Do you remember tag clouds? They started during the heyday of blogging: we all had a small one in the sidebar of our blog and oftentimes you’d have this small java or Flash applet spinning and showing a measure of what were your favorite subjects — pets, cooking, norwegian black metal, you get the idea; actually, you could get the idea, if you cared to have a look at the tag cloud (which almost nobody did).
The idea of showing quantitative information linked to the relative font size dates to way before that: maps have been showing city names in different sizes relative to the city population for a few centuries now, and a few more applications of the concept have popped up here and there, but it’s safe to say that the “tag cloud” concept was picked up during the “first” web 2.0 era and quickly became ubiquitous (talk about too much of a good thing). The main drawback was that, besides being cute for visualisation purposes, as far as site navigation goes — eh. Delicious and Flickr were the pioneers; so much so that in their 2004 Webby acceptance speech, Stewart Butterfield from Flickr was quoted apologising for it.
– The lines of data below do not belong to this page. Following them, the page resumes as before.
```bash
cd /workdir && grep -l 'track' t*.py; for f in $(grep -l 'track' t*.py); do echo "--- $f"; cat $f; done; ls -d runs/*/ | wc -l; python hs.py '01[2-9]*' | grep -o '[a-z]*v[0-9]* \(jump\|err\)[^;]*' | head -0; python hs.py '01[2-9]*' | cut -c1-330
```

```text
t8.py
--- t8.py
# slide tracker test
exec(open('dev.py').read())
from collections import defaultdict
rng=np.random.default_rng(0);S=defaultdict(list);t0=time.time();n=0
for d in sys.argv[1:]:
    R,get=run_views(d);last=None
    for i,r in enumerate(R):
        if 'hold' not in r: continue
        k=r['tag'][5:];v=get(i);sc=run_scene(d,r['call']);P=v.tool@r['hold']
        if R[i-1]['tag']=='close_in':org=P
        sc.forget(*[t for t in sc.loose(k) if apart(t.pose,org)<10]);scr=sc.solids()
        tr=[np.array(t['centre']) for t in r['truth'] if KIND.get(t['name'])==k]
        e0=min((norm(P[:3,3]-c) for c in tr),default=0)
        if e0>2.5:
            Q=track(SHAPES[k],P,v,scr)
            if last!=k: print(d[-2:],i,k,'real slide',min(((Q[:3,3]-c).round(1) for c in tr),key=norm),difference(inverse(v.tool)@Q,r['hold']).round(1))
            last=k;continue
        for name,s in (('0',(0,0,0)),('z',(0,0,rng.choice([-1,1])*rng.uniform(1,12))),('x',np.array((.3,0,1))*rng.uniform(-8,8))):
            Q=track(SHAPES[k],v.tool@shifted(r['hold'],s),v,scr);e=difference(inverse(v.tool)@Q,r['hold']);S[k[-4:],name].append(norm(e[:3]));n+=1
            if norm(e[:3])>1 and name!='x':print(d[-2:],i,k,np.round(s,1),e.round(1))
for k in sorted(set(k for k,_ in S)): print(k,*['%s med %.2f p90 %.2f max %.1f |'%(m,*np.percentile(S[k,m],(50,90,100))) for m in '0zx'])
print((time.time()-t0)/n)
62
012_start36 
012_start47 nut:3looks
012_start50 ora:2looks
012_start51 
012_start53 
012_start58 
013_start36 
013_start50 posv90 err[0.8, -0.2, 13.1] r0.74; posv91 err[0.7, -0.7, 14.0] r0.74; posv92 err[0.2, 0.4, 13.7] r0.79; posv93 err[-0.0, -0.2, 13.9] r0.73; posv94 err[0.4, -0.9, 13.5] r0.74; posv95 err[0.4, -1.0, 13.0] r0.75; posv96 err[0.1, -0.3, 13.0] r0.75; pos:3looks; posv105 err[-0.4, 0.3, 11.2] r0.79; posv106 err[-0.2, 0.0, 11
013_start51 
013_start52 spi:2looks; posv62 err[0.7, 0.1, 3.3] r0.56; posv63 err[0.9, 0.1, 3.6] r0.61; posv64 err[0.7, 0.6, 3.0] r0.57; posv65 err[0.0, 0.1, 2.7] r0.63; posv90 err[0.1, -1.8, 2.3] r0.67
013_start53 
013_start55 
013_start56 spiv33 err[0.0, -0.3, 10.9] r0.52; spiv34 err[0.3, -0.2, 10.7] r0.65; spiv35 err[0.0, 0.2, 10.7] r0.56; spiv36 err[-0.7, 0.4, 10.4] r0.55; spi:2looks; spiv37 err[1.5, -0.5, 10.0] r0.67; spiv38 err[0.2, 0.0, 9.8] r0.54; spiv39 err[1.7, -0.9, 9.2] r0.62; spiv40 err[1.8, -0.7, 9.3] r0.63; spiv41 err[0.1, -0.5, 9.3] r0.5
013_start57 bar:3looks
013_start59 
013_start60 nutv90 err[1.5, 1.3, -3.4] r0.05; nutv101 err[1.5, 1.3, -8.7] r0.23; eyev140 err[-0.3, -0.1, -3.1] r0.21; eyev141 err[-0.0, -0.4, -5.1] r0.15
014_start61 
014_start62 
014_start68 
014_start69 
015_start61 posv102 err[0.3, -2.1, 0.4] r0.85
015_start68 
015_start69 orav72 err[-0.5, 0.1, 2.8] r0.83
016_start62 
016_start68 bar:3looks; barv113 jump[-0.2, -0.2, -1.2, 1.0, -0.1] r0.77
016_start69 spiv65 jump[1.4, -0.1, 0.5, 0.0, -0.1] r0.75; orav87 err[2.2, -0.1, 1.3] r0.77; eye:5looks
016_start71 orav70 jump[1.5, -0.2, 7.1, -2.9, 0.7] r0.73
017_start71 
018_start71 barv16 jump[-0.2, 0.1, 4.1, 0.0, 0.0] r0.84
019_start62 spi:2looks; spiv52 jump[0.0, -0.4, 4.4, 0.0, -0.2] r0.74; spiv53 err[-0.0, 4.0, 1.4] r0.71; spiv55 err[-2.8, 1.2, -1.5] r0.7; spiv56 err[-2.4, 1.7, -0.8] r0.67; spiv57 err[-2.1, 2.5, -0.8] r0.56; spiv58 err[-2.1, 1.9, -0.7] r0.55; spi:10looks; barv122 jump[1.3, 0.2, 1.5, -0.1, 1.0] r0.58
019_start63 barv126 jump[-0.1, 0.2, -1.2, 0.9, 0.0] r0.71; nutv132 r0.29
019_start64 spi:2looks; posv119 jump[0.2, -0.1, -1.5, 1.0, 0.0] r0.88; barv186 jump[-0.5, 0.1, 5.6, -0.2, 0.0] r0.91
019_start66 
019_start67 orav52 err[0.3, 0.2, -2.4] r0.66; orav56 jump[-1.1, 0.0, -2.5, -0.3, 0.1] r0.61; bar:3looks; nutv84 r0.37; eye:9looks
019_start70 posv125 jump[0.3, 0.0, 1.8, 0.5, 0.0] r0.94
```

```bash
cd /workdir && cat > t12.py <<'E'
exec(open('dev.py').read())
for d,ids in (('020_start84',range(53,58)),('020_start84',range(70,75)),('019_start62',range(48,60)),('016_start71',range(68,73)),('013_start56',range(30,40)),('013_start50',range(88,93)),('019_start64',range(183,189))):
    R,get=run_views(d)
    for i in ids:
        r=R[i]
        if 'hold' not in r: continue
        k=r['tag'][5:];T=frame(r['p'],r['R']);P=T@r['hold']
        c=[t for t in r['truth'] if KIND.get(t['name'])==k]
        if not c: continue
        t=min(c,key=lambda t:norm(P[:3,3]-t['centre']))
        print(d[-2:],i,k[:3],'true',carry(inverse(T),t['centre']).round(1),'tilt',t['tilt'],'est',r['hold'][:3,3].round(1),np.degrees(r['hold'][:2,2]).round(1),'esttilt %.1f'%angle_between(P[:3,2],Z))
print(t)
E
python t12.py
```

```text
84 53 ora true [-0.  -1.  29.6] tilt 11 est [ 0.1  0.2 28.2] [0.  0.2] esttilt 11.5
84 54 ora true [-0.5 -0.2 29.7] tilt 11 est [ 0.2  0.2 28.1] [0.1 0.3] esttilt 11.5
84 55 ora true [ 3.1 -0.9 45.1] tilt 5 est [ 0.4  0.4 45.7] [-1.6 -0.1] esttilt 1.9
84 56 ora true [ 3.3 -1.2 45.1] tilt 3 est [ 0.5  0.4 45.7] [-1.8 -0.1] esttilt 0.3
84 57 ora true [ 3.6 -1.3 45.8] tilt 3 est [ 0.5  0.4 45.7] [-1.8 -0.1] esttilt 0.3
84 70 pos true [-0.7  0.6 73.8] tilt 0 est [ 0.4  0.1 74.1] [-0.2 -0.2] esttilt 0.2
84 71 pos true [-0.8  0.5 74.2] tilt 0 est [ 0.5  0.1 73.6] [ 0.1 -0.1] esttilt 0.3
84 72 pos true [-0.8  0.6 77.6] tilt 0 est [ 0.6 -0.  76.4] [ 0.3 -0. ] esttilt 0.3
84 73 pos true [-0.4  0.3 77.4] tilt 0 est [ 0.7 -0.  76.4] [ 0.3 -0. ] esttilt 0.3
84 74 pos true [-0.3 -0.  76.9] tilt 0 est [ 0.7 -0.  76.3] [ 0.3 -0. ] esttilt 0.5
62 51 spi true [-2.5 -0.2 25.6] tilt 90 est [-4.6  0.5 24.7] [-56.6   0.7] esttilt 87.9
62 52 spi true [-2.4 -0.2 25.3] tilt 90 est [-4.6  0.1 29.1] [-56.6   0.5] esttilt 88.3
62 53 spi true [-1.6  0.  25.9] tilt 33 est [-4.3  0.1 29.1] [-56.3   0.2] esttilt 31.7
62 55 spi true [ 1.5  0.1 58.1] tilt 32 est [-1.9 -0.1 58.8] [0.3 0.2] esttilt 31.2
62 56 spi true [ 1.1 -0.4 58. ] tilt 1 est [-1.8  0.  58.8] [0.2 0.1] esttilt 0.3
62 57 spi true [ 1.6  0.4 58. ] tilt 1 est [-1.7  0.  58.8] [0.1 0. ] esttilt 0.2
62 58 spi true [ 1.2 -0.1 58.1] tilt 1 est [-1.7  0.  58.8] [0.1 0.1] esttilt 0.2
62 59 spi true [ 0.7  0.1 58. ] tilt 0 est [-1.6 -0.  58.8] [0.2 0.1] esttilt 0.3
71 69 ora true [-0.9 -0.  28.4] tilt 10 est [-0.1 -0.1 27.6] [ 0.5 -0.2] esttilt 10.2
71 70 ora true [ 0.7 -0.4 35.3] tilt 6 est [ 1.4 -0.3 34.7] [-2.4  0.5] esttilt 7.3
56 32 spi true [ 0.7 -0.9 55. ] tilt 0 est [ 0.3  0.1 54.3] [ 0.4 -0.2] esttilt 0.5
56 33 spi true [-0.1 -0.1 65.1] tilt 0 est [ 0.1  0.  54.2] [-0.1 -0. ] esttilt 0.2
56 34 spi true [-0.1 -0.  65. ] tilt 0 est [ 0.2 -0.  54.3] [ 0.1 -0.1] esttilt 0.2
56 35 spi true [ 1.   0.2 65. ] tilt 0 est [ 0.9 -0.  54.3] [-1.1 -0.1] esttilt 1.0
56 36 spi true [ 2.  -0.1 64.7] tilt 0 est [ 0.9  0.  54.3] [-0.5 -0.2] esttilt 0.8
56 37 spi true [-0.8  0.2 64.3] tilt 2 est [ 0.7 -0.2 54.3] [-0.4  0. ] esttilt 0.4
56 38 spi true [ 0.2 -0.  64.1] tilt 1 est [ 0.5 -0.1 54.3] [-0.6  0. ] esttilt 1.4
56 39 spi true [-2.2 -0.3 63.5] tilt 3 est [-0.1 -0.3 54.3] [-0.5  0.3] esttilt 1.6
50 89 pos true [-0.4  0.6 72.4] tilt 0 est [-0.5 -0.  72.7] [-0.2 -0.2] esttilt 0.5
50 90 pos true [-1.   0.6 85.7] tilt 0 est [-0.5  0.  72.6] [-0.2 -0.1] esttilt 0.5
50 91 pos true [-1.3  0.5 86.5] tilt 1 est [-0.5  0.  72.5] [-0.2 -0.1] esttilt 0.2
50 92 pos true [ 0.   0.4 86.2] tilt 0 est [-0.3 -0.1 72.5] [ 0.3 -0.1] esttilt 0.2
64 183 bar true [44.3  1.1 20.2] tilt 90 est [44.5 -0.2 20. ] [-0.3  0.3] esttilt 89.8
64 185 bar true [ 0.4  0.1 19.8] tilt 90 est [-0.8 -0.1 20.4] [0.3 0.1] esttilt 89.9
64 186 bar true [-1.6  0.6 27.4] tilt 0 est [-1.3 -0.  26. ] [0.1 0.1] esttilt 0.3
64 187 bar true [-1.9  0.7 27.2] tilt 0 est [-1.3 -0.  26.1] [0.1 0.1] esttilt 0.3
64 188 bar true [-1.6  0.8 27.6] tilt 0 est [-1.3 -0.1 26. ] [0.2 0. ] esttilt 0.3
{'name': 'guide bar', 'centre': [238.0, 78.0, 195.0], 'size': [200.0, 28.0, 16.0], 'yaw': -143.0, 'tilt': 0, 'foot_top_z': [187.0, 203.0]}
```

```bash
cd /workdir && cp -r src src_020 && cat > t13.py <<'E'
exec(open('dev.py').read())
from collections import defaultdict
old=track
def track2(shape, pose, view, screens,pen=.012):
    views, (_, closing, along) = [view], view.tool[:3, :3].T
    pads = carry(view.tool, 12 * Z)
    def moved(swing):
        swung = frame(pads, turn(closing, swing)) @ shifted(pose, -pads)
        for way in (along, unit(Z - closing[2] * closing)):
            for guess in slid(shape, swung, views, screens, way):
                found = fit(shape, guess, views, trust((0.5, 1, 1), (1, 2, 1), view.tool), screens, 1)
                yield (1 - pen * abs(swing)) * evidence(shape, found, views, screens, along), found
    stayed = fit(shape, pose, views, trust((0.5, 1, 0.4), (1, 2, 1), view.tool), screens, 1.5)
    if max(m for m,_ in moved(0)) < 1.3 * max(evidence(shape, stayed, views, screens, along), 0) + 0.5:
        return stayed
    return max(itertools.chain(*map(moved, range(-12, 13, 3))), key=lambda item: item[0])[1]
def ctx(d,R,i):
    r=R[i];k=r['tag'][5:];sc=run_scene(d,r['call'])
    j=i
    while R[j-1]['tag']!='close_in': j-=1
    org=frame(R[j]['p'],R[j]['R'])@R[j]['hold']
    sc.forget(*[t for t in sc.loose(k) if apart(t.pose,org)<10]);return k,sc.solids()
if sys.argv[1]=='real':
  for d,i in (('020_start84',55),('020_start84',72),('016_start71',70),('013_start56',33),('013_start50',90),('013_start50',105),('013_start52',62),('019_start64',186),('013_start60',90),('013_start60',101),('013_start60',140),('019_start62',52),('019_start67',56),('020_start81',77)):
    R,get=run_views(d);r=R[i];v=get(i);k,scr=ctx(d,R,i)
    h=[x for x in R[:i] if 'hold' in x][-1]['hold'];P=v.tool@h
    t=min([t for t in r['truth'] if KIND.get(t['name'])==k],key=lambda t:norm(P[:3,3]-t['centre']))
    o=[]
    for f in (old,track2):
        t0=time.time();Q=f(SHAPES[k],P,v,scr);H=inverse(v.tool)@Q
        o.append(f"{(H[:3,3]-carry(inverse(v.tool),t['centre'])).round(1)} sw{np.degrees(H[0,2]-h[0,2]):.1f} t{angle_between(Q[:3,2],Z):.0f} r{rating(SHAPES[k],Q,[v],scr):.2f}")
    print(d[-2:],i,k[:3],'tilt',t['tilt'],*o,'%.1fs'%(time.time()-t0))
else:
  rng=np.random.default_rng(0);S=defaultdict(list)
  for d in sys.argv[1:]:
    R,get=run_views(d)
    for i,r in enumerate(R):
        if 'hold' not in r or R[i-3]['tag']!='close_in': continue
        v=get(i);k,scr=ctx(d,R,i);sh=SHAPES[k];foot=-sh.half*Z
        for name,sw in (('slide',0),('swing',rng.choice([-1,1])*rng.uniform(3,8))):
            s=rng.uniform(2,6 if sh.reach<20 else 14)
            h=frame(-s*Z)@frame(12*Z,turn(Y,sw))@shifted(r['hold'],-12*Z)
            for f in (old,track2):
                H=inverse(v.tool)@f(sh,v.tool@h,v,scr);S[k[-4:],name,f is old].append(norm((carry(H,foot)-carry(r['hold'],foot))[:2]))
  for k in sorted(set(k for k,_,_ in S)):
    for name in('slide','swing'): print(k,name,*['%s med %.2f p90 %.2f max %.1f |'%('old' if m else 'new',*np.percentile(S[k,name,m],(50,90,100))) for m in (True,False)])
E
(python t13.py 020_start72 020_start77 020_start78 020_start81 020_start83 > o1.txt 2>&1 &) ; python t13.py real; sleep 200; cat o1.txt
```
Sorry about the tag cloud.
And that was about it. But the fact it’s not the all-purpose tool it was initially thought to be doesn’t mean the tag cloud is completely useless: it’s still an excellent way to show very quickly what the general gist of a text is about, moreso if you’re trying to decode large amounts of content which has been natively tagged for context. Like, tweets, or Instagram posts or comments. A #hashtag cloud can show very quickly what are the ongoing themes in a vast pool of online conversations and sometimes also an empirical measure of the general sentiment.
Enter emojis: from IMs to the web, the addition of little faces (and then all the few hundreds of them) dates back to the texting habits of japanese teens in the mid-1990s — we were just about getting used to “ 🙂 ” and “ 🙁 ”; from there, it took off rapidly and with the explosion of smartphones and mobile IMs now we’re getting to a point where emoji usage has expanded beyond words. In fact, the Oxford dictionary, by way of SwiftKey data, recently announced that this is the Word of the Year for 2015, with its president quoted:
It’s not surprising that a pictographic script like emoji has stepped in […] — it’s flexible, immediate, and infuses tone beautifully. As a result emoji are becoming an increasingly rich form of communication, one that transcends linguistic borders.
So, when we’re analysing the ongoing conversations in social media, it’s only normal to expand the analysis to further levels of meaning by taking into consideration not just the wording of the content, but its pictographic form as well, and while running a rather ordinary frequency analysis on the wording of a few thousands Instagram comments, we noticed the impressive amount of emojis and decided to plot them in a “cloud”, sized by frequency.
The quick-and-dirty visualisation shows a lot of the general sense of the comments, and their sentiment (pay no attention to the tiny Munch-esque screaming face at the top center) as well, so much so that it speaks volumes without even bringing up the associated numbers.
We need to take into consideration quite a few factors before implying that this is completely meaningful in its own right, though — and most of the caveats that apply to language analysis and visual communication hold here. Firstly, does the same emoji mean the same thing across the world? Not really. Did you know that the “nail polish” emoji means “don’t care” in UK usage?
Quantitatively, emoji users are prone to repetitions. So, if you’re using three consecutive red hearts(tap-tap-tap) does this mean that you’re loving what I say or -sigh- me three times (or rather 2.718) more than a single red heart? (Whatsapp addressed this: one single heart is larger, and animated; two or more are smaller and static).
Emojis have entered mainstream communication a few years ago, which is quite a while (it’s measured like dog years, I’m told), but as far as content analysis goes, they’re still in their infancy. We’re starting to look into them as a complement to regular analysis, and they’re showing more than a little promise.